In NOW Toronto, Salvator Cusimano reflects on the failure of SmartTrack and argues that new transit plans need to be actually innovative, sustainably as well.
As a seven year-old train enthusiast, I would beg my dad to take me on the non-stop GO train from Oriole Station to Union for fun. I studiously followed transit developments in the city, including the Sheppard Line’s seemingly interminable and ultimately disappointing construction.
Then SmartTrack came along during the last municipal election promising relief without the quagmire of construction - more trains, fewer Sheppard Lines. I was entering Dundas West station one morning when a woman handed me a navy pamphlet with green and white lettering.

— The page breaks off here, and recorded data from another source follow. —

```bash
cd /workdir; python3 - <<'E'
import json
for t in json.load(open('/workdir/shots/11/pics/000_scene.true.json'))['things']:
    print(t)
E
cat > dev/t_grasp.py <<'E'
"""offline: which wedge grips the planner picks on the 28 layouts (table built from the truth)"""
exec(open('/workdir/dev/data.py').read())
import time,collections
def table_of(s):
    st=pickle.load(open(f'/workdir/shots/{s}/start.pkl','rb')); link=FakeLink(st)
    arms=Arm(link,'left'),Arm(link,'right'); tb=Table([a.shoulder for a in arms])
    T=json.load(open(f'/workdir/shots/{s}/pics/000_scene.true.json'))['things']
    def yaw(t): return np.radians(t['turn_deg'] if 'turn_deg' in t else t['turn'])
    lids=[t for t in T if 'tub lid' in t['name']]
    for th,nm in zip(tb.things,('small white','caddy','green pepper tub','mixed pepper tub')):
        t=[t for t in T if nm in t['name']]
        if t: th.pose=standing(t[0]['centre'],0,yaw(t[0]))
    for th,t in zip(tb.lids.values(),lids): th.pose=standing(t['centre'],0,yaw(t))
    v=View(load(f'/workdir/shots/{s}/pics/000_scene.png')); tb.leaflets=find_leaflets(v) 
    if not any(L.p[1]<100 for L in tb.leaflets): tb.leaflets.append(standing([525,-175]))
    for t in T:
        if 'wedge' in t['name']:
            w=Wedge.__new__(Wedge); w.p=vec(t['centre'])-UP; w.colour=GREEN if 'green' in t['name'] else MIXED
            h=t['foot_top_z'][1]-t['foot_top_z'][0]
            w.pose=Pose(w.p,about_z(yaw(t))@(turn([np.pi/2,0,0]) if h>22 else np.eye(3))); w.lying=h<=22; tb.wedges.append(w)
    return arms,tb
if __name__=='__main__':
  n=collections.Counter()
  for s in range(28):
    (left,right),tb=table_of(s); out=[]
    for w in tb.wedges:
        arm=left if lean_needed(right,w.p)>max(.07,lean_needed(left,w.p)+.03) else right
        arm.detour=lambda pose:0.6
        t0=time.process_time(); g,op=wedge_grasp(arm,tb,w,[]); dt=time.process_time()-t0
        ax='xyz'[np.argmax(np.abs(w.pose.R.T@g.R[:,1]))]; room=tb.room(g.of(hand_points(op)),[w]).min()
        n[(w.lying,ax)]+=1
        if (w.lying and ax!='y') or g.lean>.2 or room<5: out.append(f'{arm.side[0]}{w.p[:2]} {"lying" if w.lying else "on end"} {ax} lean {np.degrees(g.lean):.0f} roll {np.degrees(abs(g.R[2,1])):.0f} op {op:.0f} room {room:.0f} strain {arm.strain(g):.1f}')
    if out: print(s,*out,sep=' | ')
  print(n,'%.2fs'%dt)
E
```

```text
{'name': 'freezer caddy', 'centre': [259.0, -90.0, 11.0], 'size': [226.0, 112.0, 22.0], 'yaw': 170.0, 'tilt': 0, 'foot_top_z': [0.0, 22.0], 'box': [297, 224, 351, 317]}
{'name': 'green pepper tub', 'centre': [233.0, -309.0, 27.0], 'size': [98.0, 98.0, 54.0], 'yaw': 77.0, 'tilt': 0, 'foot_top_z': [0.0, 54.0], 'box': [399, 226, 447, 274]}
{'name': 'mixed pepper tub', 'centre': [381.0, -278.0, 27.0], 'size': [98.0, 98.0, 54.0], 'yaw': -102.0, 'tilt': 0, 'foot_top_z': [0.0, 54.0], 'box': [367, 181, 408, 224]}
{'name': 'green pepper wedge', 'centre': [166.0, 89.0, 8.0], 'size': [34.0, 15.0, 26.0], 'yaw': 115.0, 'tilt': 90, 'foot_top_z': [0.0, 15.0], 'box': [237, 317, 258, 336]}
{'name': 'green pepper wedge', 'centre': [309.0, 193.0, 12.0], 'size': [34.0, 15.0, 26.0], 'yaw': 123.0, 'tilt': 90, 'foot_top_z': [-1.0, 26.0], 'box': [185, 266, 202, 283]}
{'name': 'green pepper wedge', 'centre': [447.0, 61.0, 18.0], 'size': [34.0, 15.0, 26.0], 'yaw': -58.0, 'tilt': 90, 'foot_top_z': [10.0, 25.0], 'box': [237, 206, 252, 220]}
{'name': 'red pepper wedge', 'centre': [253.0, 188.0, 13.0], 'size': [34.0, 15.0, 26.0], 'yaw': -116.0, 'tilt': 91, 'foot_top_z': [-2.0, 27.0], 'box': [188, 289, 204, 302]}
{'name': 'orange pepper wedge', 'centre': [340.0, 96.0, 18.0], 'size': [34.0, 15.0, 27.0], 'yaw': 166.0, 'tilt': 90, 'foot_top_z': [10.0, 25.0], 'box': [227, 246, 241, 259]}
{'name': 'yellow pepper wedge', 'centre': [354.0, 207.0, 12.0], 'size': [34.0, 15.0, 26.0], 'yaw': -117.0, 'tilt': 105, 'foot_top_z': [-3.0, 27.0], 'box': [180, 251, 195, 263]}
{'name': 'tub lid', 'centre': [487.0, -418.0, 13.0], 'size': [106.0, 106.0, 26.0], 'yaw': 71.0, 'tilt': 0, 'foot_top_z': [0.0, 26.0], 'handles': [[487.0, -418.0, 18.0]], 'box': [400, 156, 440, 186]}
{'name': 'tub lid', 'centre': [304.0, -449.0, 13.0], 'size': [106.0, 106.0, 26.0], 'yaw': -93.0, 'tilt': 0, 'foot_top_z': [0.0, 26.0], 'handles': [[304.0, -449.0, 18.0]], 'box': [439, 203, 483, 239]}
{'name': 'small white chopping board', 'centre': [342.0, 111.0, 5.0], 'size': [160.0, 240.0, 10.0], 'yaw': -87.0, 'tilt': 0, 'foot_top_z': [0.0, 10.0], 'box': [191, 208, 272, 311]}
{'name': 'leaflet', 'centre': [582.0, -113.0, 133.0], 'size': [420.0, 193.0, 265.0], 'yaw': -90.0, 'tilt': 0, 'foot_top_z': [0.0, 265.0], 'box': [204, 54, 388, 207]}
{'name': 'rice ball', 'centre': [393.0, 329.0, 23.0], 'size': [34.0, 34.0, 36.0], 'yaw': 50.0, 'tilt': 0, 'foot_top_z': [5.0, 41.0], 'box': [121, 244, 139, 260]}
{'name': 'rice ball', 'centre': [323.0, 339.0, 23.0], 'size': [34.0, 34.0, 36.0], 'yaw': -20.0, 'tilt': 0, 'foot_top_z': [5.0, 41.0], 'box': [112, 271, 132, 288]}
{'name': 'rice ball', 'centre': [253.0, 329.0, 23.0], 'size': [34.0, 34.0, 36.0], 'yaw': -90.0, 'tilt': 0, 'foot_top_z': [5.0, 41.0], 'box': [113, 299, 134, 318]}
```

It proclaimed that if I voted for John Tory, I would soon be able to reach Union Station in less than 10 minutes, instead of the minimum 30 I knew I was about to spend balancing in a crammed subway car and staring at a system map bearing a black void where the much-discussed Downtown Relief Line was supposed to be.
Fast-forward and a much scaled-down version of SmartTrack has now been approved.
If SmartTrack was as flawed as some observers claimed, how did Tory win?
Students and practitioners of innovative design suggests that Tory won because voters wanted innovation, and Smart Track seemed to offer it.
Innovation doesn’t simply mean “new technology.” Designers define it as a process that starts with defining a challenge and identifying possible solutions and then putting these ideas to the test by creating low-fidelity prototypes that they try out, discard, and rework over and over again. With each iteration, they learn what works, what doesn’t, and how they might get it right, failing many times, cheaply, to eventually get it right is better than getting it wrong after spending big.